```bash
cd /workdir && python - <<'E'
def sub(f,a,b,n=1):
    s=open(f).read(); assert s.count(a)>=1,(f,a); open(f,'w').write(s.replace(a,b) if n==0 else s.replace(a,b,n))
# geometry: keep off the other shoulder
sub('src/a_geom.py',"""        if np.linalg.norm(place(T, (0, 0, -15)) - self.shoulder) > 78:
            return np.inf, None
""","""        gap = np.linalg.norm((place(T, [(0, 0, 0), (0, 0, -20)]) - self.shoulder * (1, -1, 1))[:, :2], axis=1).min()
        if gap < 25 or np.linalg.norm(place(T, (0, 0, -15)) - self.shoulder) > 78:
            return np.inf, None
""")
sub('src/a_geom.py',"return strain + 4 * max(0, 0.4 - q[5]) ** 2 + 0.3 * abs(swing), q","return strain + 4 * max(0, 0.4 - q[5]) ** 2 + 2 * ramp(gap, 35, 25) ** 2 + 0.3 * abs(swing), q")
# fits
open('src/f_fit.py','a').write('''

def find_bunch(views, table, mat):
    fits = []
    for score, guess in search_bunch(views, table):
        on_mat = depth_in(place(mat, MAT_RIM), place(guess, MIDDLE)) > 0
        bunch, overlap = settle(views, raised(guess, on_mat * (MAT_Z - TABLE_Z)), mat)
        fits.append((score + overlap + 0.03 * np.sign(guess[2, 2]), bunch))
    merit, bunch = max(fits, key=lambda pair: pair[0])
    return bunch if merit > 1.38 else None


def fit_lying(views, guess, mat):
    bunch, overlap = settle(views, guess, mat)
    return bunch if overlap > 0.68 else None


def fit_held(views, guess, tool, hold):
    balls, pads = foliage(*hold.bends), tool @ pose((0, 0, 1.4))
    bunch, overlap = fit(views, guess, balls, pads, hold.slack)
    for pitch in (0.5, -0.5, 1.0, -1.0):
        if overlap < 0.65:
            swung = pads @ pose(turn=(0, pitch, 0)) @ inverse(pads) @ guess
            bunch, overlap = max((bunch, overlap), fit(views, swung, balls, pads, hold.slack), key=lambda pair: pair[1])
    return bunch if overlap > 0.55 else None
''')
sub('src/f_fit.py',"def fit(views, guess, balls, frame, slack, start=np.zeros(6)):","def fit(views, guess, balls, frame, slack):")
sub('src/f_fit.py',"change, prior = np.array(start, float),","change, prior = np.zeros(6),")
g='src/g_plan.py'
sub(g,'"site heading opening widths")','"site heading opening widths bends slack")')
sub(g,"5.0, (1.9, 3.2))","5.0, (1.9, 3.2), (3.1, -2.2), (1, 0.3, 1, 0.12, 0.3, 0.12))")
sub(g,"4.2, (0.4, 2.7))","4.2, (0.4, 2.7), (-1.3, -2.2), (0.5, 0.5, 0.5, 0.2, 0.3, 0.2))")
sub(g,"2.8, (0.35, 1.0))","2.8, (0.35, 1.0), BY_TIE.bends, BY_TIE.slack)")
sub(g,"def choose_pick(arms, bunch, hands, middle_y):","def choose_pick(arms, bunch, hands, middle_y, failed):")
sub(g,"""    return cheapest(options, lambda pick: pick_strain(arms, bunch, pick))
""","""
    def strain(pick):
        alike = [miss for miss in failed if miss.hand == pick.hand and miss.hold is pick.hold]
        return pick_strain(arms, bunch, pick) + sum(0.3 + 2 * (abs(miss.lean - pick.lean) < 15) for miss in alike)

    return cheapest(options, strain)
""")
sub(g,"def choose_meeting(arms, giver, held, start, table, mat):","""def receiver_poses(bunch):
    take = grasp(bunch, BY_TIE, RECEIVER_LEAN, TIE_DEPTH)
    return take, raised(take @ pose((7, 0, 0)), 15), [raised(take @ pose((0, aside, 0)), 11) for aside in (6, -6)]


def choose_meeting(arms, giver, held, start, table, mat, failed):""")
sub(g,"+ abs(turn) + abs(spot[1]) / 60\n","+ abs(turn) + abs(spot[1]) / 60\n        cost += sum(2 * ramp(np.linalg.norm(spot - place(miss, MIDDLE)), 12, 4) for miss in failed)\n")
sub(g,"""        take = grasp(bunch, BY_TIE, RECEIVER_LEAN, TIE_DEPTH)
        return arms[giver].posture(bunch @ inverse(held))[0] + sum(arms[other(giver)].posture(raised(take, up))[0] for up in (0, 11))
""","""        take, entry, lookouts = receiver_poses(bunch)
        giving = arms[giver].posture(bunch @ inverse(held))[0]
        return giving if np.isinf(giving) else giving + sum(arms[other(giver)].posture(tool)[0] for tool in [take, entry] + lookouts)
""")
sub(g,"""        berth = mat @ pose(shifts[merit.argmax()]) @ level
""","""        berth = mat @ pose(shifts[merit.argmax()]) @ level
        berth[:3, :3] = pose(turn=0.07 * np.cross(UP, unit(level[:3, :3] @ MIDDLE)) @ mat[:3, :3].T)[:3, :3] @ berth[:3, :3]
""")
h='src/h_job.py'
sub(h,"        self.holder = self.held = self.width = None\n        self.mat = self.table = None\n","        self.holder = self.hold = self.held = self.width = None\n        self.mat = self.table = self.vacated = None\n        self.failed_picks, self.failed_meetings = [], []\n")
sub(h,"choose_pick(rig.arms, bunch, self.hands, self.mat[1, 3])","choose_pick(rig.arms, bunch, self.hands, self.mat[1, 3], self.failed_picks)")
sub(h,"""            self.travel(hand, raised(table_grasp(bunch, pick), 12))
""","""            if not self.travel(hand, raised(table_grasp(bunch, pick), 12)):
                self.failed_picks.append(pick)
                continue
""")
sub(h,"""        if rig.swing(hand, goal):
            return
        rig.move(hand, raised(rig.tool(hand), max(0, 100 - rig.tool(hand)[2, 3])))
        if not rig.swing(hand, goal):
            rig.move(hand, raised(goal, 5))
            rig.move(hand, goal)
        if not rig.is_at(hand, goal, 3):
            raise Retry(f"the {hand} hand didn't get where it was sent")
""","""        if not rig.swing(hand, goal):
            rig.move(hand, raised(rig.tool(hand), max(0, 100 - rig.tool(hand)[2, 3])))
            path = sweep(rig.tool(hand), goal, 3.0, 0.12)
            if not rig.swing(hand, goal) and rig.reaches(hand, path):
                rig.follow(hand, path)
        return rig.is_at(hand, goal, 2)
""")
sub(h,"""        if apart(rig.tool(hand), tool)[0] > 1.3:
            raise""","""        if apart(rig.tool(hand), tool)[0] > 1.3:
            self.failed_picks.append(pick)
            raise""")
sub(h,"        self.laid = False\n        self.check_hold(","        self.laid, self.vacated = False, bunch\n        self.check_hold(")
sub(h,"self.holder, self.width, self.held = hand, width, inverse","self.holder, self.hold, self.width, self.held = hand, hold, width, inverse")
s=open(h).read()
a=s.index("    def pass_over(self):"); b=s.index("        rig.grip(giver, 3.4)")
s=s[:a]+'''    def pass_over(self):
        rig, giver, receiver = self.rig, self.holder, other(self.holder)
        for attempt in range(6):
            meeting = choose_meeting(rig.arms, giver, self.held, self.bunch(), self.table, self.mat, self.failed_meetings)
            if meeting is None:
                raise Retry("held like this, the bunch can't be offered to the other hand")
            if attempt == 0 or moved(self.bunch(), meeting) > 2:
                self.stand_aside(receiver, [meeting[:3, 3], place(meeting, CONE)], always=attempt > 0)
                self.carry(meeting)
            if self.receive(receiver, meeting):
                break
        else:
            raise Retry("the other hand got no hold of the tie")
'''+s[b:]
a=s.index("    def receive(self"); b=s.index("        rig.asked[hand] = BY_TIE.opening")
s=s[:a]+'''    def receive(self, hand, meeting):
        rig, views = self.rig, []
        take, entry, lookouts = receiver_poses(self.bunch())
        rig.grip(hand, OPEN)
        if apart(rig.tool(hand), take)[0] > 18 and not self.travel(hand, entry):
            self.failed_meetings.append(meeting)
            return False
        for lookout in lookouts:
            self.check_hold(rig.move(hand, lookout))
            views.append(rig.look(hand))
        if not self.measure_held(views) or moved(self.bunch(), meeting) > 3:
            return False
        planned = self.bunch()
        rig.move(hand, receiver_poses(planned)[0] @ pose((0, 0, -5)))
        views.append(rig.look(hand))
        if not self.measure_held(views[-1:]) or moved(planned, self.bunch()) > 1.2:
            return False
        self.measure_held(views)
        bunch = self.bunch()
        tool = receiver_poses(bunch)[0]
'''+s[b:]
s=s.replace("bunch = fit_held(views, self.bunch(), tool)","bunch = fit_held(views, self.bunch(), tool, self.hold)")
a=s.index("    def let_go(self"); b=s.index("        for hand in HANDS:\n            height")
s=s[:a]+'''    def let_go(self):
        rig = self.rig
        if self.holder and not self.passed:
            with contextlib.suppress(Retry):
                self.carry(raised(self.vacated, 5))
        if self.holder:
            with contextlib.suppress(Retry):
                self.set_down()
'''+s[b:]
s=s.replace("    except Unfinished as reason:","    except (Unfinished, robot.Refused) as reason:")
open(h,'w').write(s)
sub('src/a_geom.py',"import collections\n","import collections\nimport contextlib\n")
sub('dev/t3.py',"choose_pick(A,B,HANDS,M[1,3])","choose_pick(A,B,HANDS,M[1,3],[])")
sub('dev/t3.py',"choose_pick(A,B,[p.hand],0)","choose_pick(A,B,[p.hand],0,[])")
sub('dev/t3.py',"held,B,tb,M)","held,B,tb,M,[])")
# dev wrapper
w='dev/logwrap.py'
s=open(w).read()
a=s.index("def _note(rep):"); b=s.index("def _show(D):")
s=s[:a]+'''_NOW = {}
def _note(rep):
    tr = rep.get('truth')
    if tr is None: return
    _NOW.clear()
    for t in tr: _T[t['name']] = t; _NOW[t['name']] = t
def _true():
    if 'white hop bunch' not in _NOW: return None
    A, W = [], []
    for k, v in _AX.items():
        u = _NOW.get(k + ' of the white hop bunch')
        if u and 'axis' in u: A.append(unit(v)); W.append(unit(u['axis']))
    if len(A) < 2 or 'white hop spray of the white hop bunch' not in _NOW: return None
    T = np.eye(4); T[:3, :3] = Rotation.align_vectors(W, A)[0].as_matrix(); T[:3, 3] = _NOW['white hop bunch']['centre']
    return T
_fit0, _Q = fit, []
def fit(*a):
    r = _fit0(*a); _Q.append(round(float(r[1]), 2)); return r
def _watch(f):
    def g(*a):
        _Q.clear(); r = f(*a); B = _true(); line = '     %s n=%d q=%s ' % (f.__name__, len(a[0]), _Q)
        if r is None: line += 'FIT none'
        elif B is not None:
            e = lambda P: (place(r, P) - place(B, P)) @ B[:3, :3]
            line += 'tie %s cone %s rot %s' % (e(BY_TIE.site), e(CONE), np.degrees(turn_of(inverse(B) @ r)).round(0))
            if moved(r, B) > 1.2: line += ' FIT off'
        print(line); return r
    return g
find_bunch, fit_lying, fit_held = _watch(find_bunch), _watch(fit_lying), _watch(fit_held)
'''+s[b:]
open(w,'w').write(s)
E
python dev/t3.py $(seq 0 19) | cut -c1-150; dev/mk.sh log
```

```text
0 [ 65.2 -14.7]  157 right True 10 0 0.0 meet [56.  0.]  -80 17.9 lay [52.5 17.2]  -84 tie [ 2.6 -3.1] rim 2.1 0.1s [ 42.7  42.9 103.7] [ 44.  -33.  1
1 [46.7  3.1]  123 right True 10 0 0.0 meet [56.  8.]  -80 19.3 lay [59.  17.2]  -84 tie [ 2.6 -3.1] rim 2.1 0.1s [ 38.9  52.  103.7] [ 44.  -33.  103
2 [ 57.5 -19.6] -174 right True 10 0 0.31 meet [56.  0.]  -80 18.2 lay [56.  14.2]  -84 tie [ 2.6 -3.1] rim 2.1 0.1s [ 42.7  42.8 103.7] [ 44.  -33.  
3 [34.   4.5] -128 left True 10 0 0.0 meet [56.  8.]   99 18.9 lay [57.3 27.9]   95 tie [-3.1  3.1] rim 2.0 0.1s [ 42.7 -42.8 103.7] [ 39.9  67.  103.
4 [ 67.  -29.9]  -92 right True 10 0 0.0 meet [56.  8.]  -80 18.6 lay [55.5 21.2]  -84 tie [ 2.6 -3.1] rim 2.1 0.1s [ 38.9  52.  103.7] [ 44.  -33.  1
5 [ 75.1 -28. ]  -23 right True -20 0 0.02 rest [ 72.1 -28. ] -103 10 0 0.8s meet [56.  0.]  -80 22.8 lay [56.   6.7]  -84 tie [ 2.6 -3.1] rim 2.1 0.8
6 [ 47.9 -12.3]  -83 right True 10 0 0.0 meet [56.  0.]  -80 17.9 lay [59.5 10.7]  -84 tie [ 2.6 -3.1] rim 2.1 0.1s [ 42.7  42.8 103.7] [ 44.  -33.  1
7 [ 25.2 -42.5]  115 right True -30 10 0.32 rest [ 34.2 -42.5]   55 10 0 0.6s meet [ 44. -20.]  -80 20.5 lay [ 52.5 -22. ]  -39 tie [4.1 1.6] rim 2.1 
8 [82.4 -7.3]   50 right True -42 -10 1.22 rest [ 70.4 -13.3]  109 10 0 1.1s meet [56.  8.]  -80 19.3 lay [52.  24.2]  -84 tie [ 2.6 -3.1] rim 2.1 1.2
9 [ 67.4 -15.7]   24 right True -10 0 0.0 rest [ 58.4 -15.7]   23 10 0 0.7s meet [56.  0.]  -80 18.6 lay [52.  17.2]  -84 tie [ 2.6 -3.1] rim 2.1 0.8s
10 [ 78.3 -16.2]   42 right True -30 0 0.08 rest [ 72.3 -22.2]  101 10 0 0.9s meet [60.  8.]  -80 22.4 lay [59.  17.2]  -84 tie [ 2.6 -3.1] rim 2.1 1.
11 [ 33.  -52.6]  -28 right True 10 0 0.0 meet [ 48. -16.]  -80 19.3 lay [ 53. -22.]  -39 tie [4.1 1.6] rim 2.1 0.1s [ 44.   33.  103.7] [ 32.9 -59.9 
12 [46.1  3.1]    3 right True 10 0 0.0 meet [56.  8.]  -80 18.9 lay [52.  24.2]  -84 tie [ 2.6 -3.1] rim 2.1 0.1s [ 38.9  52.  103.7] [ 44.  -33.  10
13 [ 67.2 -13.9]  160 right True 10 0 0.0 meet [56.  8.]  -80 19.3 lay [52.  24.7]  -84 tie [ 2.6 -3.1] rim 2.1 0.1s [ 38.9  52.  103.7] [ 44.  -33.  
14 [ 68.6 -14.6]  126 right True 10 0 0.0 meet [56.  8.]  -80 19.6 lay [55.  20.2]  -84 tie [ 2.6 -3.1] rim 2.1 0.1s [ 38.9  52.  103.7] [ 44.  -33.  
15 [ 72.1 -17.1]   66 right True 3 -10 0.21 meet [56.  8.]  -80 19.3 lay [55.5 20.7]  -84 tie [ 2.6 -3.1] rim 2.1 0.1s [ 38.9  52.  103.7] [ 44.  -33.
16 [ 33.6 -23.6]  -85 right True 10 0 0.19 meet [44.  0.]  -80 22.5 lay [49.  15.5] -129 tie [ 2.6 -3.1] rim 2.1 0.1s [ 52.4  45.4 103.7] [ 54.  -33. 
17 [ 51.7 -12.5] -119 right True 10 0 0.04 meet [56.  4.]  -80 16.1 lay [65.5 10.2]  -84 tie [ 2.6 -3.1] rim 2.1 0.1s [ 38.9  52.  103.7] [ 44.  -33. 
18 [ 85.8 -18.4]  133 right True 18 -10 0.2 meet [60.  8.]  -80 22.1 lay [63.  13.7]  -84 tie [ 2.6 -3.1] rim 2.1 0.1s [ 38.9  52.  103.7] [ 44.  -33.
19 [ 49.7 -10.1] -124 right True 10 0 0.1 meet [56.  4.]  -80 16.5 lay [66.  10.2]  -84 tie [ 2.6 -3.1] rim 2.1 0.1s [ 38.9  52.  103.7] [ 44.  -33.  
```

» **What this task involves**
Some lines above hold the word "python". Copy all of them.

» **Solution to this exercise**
cd /workdir && python - <<'E'
python dev/t3.py $(seq 0 19) | cut -c1-150; dev/mk.sh log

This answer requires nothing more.